Information Security Overview

Information security refers to a set of processes and activities performed in order to protect information. The main objective of information security is to prevent unauthorized users from stealing and misusing information or services.

Elements of Information Security

When talking about information security, we need to take into consideration its five major elements:


We need to make sure that our secrets and sensitive data is secure.

Confidentiality ensures that the information is available ONLY to people who have the right authorization to access it.


We don’t want our data to be accessible or manipulated by unauthorized persons. Data integrity ensures that only authorized parties can modify data.

Integrity ensures the accuracy of the information. Using hashing helps in keeping the integrity of information.


Availability applies to systems as well as data and ensures that the resources are available whenever an authorized user needs them.

If authorized persons cannot get the data due to general network failure or denial of service (DOS) attack, then that is a problem from the business point of view.

Read more → CIA Triad


Authenticity ensures that users are actually who they present themselves to be, or that a document or information presented is not corrupted.

Authentication is the process which identifies a user, or a device, to grand privileges and access.


In simple terms, Non-repudiation means that the sender of a message cannot later deny having sent the message. Also the receiving person cannot deny having received the message.

Non-repudiation is one of the Information Assurance (IA) pillar which guarantees the information exchange between a sender and a receiver via techniques such as digital signatures and encryption.

In summary

  • Confidentiality → Authorized to have access
  • Integrity → Trustworthiness of Data or resources
  • Availability → Available when required
  • Authenticity → Quality of being genuine
  • Non-repudiation → Guarantee or Assurance

Information Security Terminologies

To understand the process of hacking, it is important to understand the common terminologies:

Hack Value

Hack value is hackers’ way of deciding whether something is worth doing or not.

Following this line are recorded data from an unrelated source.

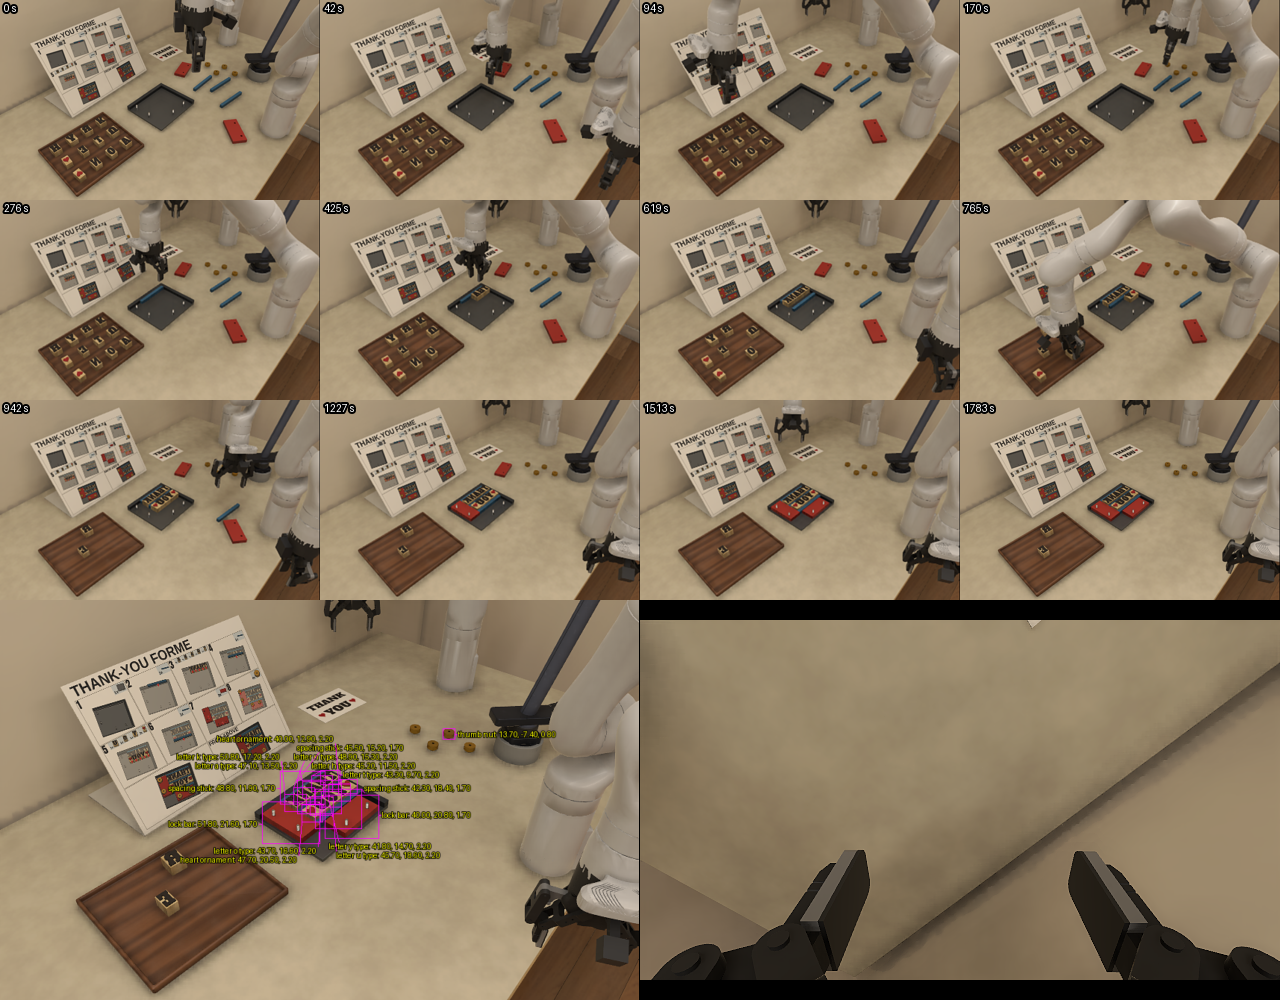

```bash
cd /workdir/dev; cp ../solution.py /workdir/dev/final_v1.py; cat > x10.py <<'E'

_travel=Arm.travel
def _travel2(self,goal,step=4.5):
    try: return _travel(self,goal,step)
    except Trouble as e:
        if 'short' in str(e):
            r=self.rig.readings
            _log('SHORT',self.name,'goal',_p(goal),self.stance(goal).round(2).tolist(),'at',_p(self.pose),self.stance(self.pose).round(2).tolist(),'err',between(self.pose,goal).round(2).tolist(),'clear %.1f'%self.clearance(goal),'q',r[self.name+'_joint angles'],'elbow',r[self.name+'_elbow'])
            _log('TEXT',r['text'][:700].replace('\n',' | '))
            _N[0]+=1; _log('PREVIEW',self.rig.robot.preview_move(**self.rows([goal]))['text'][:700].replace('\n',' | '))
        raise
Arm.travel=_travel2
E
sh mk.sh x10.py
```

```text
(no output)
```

It reflects their interest and motivation to prove that something that is normally considered difficult or even impossible to do, is actually doable and that they are the ones who did it.

So, if something is considered to be of high value to a hacker, they will put all of their effort and energy into the hack.


Vulnerability is a weakness on a target application or network. Any vulnerability can be an entry point for hackers to enter the target.


Exploit is a piece of code which takes advantage of the identified vulnerability to deliver a malicious code.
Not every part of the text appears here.